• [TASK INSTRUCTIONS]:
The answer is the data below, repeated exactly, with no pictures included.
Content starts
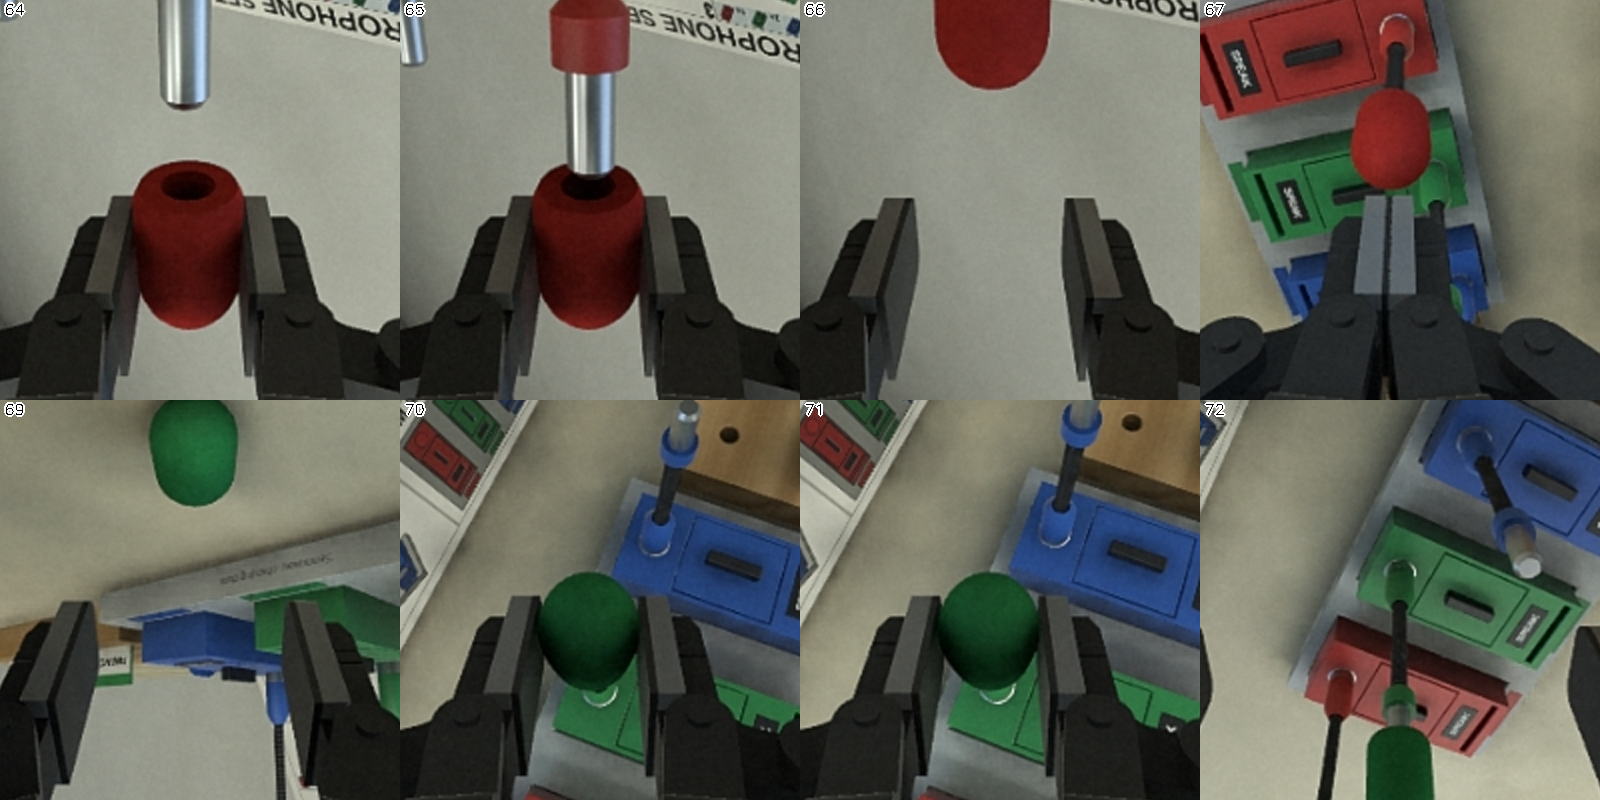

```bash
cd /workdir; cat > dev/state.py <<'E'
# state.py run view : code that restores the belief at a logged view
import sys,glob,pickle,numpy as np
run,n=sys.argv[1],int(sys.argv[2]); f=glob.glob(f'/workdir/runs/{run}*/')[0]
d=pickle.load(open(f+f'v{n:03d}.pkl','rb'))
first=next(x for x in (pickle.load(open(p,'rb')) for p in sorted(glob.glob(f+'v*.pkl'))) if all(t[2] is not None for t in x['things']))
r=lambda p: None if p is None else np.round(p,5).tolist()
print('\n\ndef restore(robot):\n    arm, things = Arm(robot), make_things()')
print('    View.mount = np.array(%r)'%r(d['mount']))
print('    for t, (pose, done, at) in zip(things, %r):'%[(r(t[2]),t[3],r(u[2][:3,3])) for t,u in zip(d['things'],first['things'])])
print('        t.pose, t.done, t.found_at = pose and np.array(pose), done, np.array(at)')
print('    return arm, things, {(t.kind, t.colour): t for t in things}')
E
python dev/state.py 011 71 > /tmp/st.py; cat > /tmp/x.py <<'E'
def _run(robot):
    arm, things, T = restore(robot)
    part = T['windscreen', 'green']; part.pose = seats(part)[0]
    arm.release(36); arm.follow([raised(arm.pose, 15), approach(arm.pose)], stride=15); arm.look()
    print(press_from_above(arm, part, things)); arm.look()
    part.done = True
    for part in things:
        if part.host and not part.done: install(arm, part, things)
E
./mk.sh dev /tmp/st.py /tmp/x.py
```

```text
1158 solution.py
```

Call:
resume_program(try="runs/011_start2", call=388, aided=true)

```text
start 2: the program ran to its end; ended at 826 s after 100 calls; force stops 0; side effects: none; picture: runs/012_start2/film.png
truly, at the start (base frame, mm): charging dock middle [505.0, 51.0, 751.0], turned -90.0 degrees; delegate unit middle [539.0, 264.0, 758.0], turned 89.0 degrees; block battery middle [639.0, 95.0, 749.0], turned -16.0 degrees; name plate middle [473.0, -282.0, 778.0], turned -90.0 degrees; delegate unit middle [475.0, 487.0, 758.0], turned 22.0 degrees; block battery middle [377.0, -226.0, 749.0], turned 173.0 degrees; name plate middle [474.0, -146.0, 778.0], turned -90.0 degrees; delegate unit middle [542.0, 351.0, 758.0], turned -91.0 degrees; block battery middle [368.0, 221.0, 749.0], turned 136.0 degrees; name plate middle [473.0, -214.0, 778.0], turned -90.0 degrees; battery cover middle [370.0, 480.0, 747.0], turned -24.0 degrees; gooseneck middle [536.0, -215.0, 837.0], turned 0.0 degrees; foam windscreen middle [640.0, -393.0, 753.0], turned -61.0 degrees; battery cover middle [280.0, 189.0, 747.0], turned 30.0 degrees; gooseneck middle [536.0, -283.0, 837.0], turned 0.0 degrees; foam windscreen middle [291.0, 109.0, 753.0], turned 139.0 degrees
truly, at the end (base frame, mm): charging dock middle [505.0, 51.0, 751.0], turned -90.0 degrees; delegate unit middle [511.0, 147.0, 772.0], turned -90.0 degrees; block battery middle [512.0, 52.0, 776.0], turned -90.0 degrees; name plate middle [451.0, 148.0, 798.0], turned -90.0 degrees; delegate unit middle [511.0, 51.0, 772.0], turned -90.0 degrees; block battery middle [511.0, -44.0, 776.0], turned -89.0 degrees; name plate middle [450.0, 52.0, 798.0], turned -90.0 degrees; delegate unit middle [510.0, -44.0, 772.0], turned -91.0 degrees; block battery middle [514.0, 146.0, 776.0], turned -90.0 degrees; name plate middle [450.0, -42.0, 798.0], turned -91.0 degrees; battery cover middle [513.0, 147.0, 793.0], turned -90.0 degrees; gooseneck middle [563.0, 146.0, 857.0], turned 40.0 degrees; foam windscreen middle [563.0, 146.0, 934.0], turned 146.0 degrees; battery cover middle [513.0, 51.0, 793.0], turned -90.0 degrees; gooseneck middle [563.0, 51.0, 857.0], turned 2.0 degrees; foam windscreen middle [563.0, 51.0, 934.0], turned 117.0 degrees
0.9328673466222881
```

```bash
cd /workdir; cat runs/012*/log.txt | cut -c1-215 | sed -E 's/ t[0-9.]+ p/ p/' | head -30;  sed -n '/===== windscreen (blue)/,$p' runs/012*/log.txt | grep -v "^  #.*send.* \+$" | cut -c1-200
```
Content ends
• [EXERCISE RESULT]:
```bash
cd /workdir; cat > dev/state.py <<'E'
# state.py run view : code that restores the belief at a logged view
import sys,glob,pickle,numpy as np
run,n=sys.argv[1],int(sys.argv[2]); f=glob.glob(f'/workdir/runs/{run}*/')[0]
d=pickle.load(open(f+f'v{n:03d}.pkl','rb'))
first=next(x for x in (pickle.load(open(p,'rb')) for p in sorted(glob.glob(f+'v*.pkl'))) if all(t[2] is not None for t in x['things']))
r=lambda p: None if p is None else np.round(p,5).tolist()
print('\n\ndef restore(robot):\n    arm, things = Arm(robot), make_things()')
print('    View.mount = np.array(%r)'%r(d['mount']))
print('    for t, (pose, done, at) in zip(things, %r):'%[(r(t[2]),t[3],r(u[2][:3,3])) for t,u in zip(d['things'],first['things'])])
print('        t.pose, t.done, t.found_at = pose and np.array(pose), done, np.array(at)')
print('    return arm, things, {(t.kind, t.colour): t for t in things}')
E
python dev/state.py 011 71 > /tmp/st.py; cat > /tmp/x.py <<'E'
def _run(robot):
    arm, things, T = restore(robot)
    part = T['windscreen', 'green']; part.pose = seats(part)[0]
    arm.release(36); arm.follow([raised(arm.pose, 15), approach(arm.pose)], stride=15); arm.look()
    print(press_from_above(arm, part, things)); arm.look()
    part.done = True
    for part in things:
        if part.host and not part.done: install(arm, part, things)
E
./mk.sh dev /tmp/st.py /tmp/x.py
```

```text
1158 solution.py
```

Call:
resume_program(try="runs/011_start2", call=388, aided=true)

```text
start 2: the program ran to its end; ended at 826 s after 100 calls; force stops 0; side effects: none; picture: runs/012_start2/film.png
truly, at the start (base frame, mm): charging dock middle [505.0, 51.0, 751.0], turned -90.0 degrees; delegate unit middle [539.0, 264.0, 758.0], turned 89.0 degrees; block battery middle [639.0, 95.0, 749.0], turned -16.0 degrees; name plate middle [473.0, -282.0, 778.0], turned -90.0 degrees; delegate unit middle [475.0, 487.0, 758.0], turned 22.0 degrees; block battery middle [377.0, -226.0, 749.0], turned 173.0 degrees; name plate middle [474.0, -146.0, 778.0], turned -90.0 degrees; delegate unit middle [542.0, 351.0, 758.0], turned -91.0 degrees; block battery middle [368.0, 221.0, 749.0], turned 136.0 degrees; name plate middle [473.0, -214.0, 778.0], turned -90.0 degrees; battery cover middle [370.0, 480.0, 747.0], turned -24.0 degrees; gooseneck middle [536.0, -215.0, 837.0], turned 0.0 degrees; foam windscreen middle [640.0, -393.0, 753.0], turned -61.0 degrees; battery cover middle [280.0, 189.0, 747.0], turned 30.0 degrees; gooseneck middle [536.0, -283.0, 837.0], turned 0.0 degrees; foam windscreen middle [291.0, 109.0, 753.0], turned 139.0 degrees
truly, at the end (base frame, mm): charging dock middle [505.0, 51.0, 751.0], turned -90.0 degrees; delegate unit middle [511.0, 147.0, 772.0], turned -90.0 degrees; block battery middle [512.0, 52.0, 776.0], turned -90.0 degrees; name plate middle [451.0, 148.0, 798.0], turned -90.0 degrees; delegate unit middle [511.0, 51.0, 772.0], turned -90.0 degrees; block battery middle [511.0, -44.0, 776.0], turned -89.0 degrees; name plate middle [450.0, 52.0, 798.0], turned -90.0 degrees; delegate unit middle [510.0, -44.0, 772.0], turned -91.0 degrees; block battery middle [514.0, 146.0, 776.0], turned -90.0 degrees; name plate middle [450.0, -42.0, 798.0], turned -91.0 degrees; battery cover middle [513.0, 147.0, 793.0], turned -90.0 degrees; gooseneck middle [563.0, 146.0, 857.0], turned 40.0 degrees; foam windscreen middle [563.0, 146.0, 934.0], turned 146.0 degrees; battery cover middle [513.0, 51.0, 793.0], turned -90.0 degrees; gooseneck middle [563.0, 51.0, 857.0], turned 2.0 degrees; foam windscreen middle [563.0, 51.0, 934.0], turned 117.0 degrees
0.9328673466222881
```

```bash
cd /workdir; cat runs/012*/log.txt | cut -c1-215 | sed -E 's/ t[0-9.]+ p/ p/' | head -30;  sed -n '/===== windscreen (blue)/,$p' runs/012*/log.txt | grep -v "^  #.*send.* \+$" | cut -c1-200
```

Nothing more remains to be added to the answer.